I am keen on the intersection of art and science on this matter. I like making collages and have highlighted repeated images before with 35 images of space helmet reflections and 100 images of macchiatos. Through repetition and distortion images may be amplified or diminished. It depends on perspective. Generally in artistic endeavors, as in life, the slight variations of a repeated theme are aesthetically pleasing. On the other hand technical work such as engineering, data analysis, or manufacturing requires precise replication. I work in radio astronomy where each radio telescope in the array is nearly identical and the need for precision trumps all other considerations. I find that randomness is never particularly interesting, but neither is absolute order. Somewhere in between these extremes we have something really beautiful.

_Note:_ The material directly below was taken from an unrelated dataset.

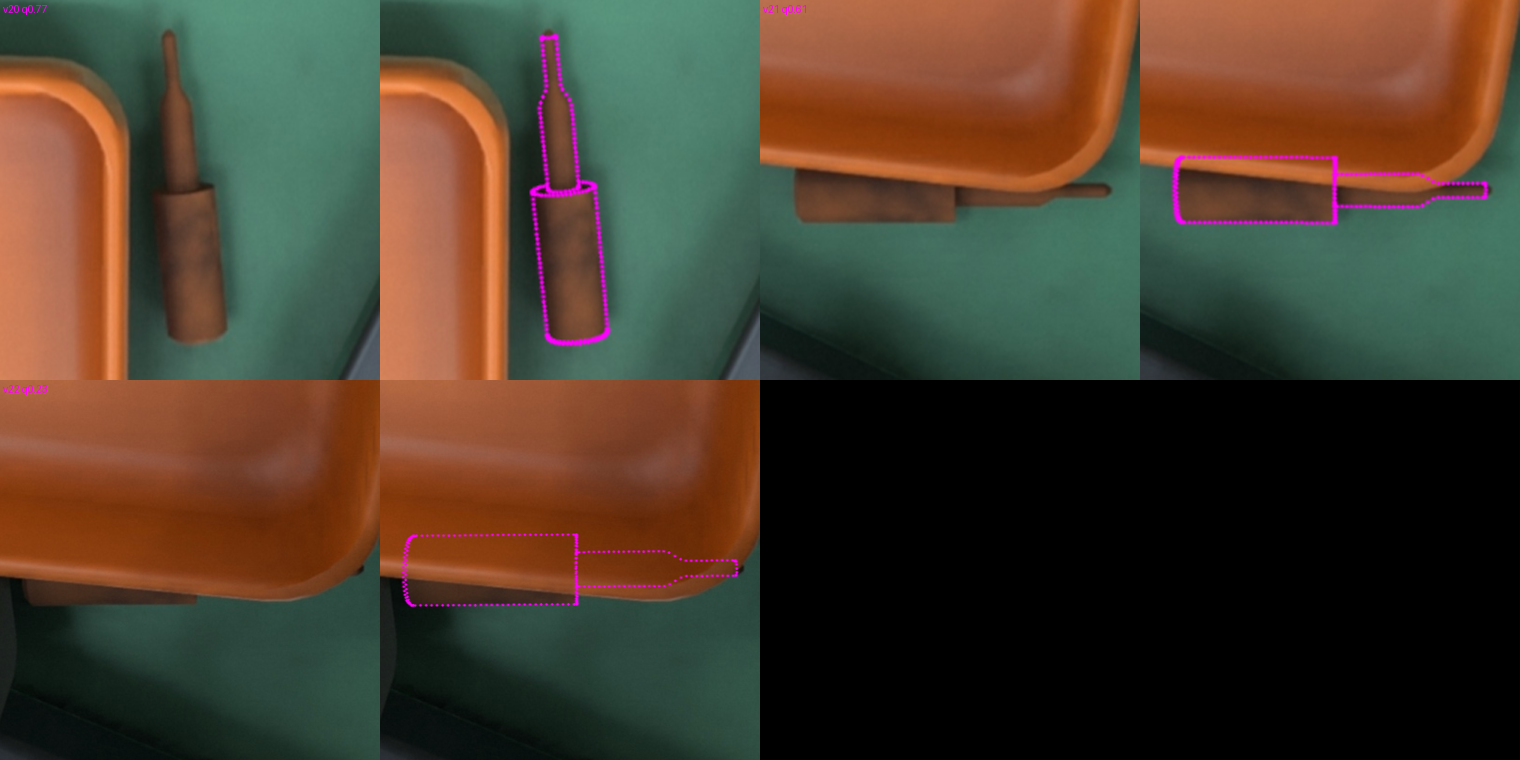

Looking back and looking forward


This photo was taken on the last US manned space flight in 1975 before the first shuttle launch in 1981. Portrayed is the historic handshake between Tom Stafford and Alexey Leonov through the open hatch between the American Apollo and Russian Soyuz ships. Today the Atlantis shuttle lifted off for the the last shuttle mission. It is the end of an era. Alas, all good things must end.

Mars Rover Curiosity


This animation depicts what will happen in August 2012 if all goes as planned for Curiosity, NASA's next Mars rover. This rover is much larger and and more competent than the previous rovers. It is about the size of a small car and has an entire suite of experiments on board. During entry it uses a series of thrusters to maneuver to the designated landing area. Once the ship has slowed down to Mach two (keep in mind that the atmospheric pressure on the surface of Mar's is of the order .05% that of Earth's) a parachute is deployed. As the vehicle slows the heat shield comes off and a radar detects how close the surface is approaching in order to slow for a smooth landing. The last daring step is a so called 'sky crane' which lowers the rover with a long cable from the rocket thrusted ship above. Eventually Curiosity will begin roving, but it won't be limited to roving only during the day by solar panels as the previous rovers were. The large tilted box on the back of the rover contains 4.8 kg of plutonium dioxide which emits heat serving as the power source of the rover. The power should keep flowing for much longer than the minimum specked science mission of two Earth years. The rover will seek out rough rocks such as ancient Martian riverbeds or canyons where evidence of early environments on Mars can be found. The ability to navigate to these areas is an important science requirement for the rover and is one of the reasons for the rover's large size and nuclear battery which should allow it to travel at least 20 kilometers during its lifetime. Geologists and astrobiologists also want to know if certain conditions such as those necessary for organic molecules are present. In the video a laser and a drill are shown performing experiments. The laser is ChemCam which will project onto hard to reach rocks and detect the reflected light in order to discern the chemical composition of rocks. The drill is about a centimeter in diameter and will extract the dust from the holes it creates to run experiments in mineralogy (the laser device inside the rover shown in the video) or detecting organic molecules. All of these experiments aim to answer the question, could Mars have had an environment capable of supporting life at one time?

If the sky crane works we may soon know the answer to this question. Curiosity has a launch window from November 25 to December 18, 2011 from Kennedy Space Center in Florida. And in other news NASA's James Webb Space Telescope is being threatened with the axe in budget bill in the U.S. House of Representatives today. NASA will never run out of adversaries pulling it down: Gravity and the budget.